2 Neste contexto, ver Felipe Anderson e Fábio Vieira no onze inicial portista tornava-se um supremo desafio a dois jogadores tidos como "competitivamente leves", de intensidade baixa na dimensão físico-tática do jogo. Cada qual vinha desde a sua faixa procurando zonas interiores junto à entrada da "caverna defensiva azul a 5". Cumpriam rigorosamente o posicionamento sem bola, os "metros agressivos de jogo" que lhes faltavam era a atacar, com bola. Mais do que invadir espaços, Fábio Vieira quer sobretudo... ter espaços. Quando passou a ter mais pausa-passe e menos corrida, começou a destrocar jogo mas esta não é a essência de movimentos para a equipa criar perigo.
Conceição manteve a fórmula Anderson-Fábio até aos limites temporais do jogo e meteu Corona-Luis Díaz, mais o "carro de assalto" Marega.

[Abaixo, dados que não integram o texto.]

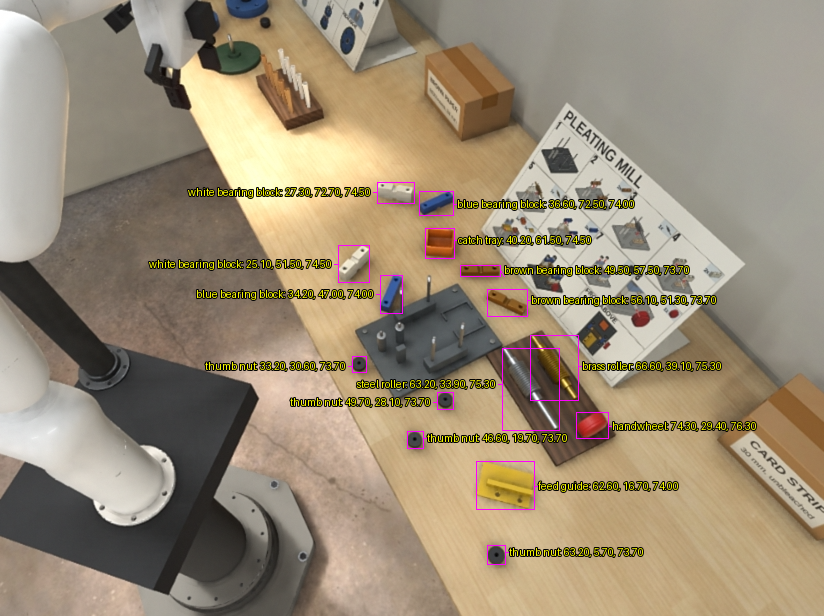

Nessa altura, porém, a plantação de Petit já tinha criado raízes a defender junto à sua baliza. Os ataques de Corona e Díaz causavam até vertigens nessa luta conta o tempo e o muro azul. Até que, de repente, o tempo parou.
3 O jogo depois do incidente com Nanu pareceu disputado num vazio no tempo e no espaço. Foram longos minutos de suster a respiração. No vale do Jamor, ouvia-se até o bater dos corações. A cabeça dos jogadores portistas tinha voado para longe enquanto o corpo continuava em campo. Tentou ainda o golo mas era quase impossível sentir o jogo, a bola ou a pele. O empate estava traçado no destino. Um terrível e infinito arrepio final.
De Ryan Gauld a Marco, calcanhar e borracha
Há jogadores que desfazem num piscar de olhos o debate entre físico e talento. O que é, afinal, o futebolista. O maior perigo que existe é, nesse pestanejar, perder um rasgo de magia desse exemplar, tal a rapidez tecnicista com que ele executa. Penso nisso ao ver o "golo-Picasso" de Ryan Gauld ("duende escocês" de 1,68 m e 62 kg) rematando, na passada, com o calcanhar, e desviando a bola sorrateira para o poste mais distante de Marco, guarda-redes do Santa Clara (o mesmo que, com pouco mais de 1,80 m não teria, em tese, centímetros para estar numa baliza de "top", mas faria, depois, uma defesa de impulsão e reflexos como se fosse feito de borracha).
Qualquer atributo muscular que falte a Gauld, ele irá suprir com a astúcia e a sabedoria imaginativa com que brinca com o jogo. Existem deficits que transcendem o ser humano que, atleticamente visto, está atrelado ao futebolista. Aqueles que de físico pouco estilizado mas que, por si, nos fazem ver um jogo à espera de os ver com a bola. O que seria o futebol (história e, continuo a sonhar, futuro) sem eles?